Scénario de référence : Remplacer le séchoir par la technologie standard du marché.
Surcoût (frais admissibles) : Coût du séchoir à haute efficacité – coût du séchoir standard.

Projet n° 2 : Récupération sur un procédé
Mise en contexte : un client souhaite installer une thermopompe air-eau afin de récupérer l’énergie résiduelle dégagée par son procédé pour chauffer de l’eau de procédé. Il apprend qu’Énergir offre une aide financière pour ce genre de projet.

Scénario de référence : Ne pas récupérer les rejets thermiques non valorisés (statu quo).
Surcoût (frais admissibles) : Coût de la thermopompe air-eau2.

Projet n° 3 : Récupération de chaleur et remise aux normes
Mise en contexte : un client doit augmenter l’apport d’air neuf dans son usine, car elle ne répond pas aux exigences de la CNESST en matière de taux de renouvellement d’air. Il dépose une demande de subvention pour une solution écoénergétique composé d’une unité de ventilation dépourvue de chauffage au gaz naturel mais possédant un serpentin alimenté par la récupération de chaleur du procédé. Il aimerait bien obtenir une aide financière pour réaliser son projet.

Scénario de référence : Ajout d’une unité de ventilation au gaz naturel (standard du marché).
Surcoût (frais admissibles) : Coût de la solution écoénergétique – coût de la ventilation au gaz naturel.

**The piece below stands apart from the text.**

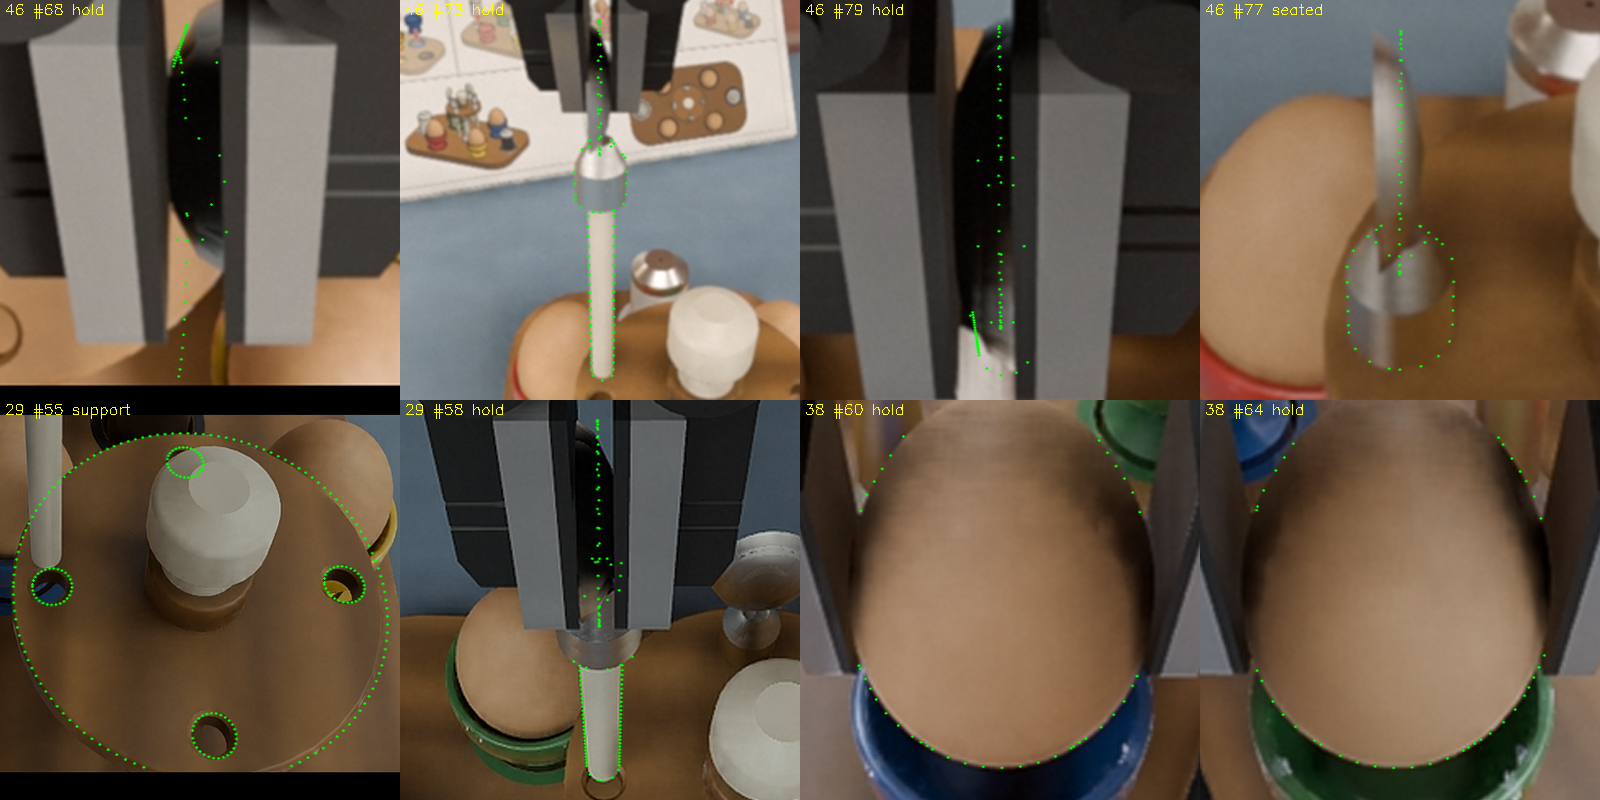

Bien entendu, ces exemples sont des cas-types qui ne couvrent pas toutes les situations possibles, mais ils vous permettent de mieux comprendre en quoi consistent le scénario de référence et le surcoût d’un projet.

Applicabilité des subventions selon le type de projet
Le tableau qui suit vous montre quelle proportion du surcoût est prise en charge par Énergir selon le programme ou le volet de subventions concerné et comment ce surcoût est évalué dans différents cas de figure.

Programme de subvention/volet

Surcoût (frais admissibles)

Responsable de l’évaluation

Aide à l’implantation

Variable (selon la différence entre le coût du scénario de référence et le coût du scénario efficace)

Déposant

Rénovation efficace

10 % du coût d’achat et d’installation des nouvelles fenêtres3

Énergir, en fonction du coût du projet présenté par le déposant

100 % du coût d’achat et d’installation ou de réfection de la toiture3

Déposant

Nouvelle construction efficace

5 % du coût du projet3

Énergir, en fonction du coût du projet présenté par le déposant

Préchauffage solaire

100 % du coût du projet4

Déposant

Mieux informé, plus efficace
Bien que les notions de scénario de référence et de surcoût puissent parfois être complexes en raison de la nature du projet (lorsque les coûts sont globalisés, par exemple), nous espérons que cet article vous aura permis de mieux les comprendre. Vous serez ainsi mieux outillé pour calculer le rendement des investissements réalisés dans le cadre auxquels vous collaborerez dans l’avenir et pour calculer les subventions disponibles. Toutefois, si vous avez besoin de plus de soutien à ce sujet, les conseillers du groupe DATECH sont là pour vous accompagner et vous conseiller.

Une foule de ressources accessibles en quelques clics

Vous trouverez les modalités, les renseignements et les formulaires de demande de subvention dans les guides du participant disponibles sous « Subventions » dans la section Affaires et dans la section Grandes entreprises de notre site Web. La section Ingénieurs-conseils vous donne également accès à des formations en efficacité énergétique, des fiches techniques et des outils de calcul pratiques.

Nathalie Bouchard, ing.
Conseillère principale DATECH – Habitation et Affaires

1 Le séchoir est présenté à titre indicatif. Cet exemple peut s’appliquer à d’autres équipements.
2 À condition qu’il reste au moins 30 % de gaz au compteur et que le bâtiment soit rentable (branchement depuis au moins 5 ans).
3 Selon les bonnes pratiques d’évaluation en vigueur.
4 Sauf dans le cas d’un ajout de ventilation qui évite l’installation d’un appareil à gaz naturel, puisque dans ce cas, le surcoût correspond au coût du mur solaire.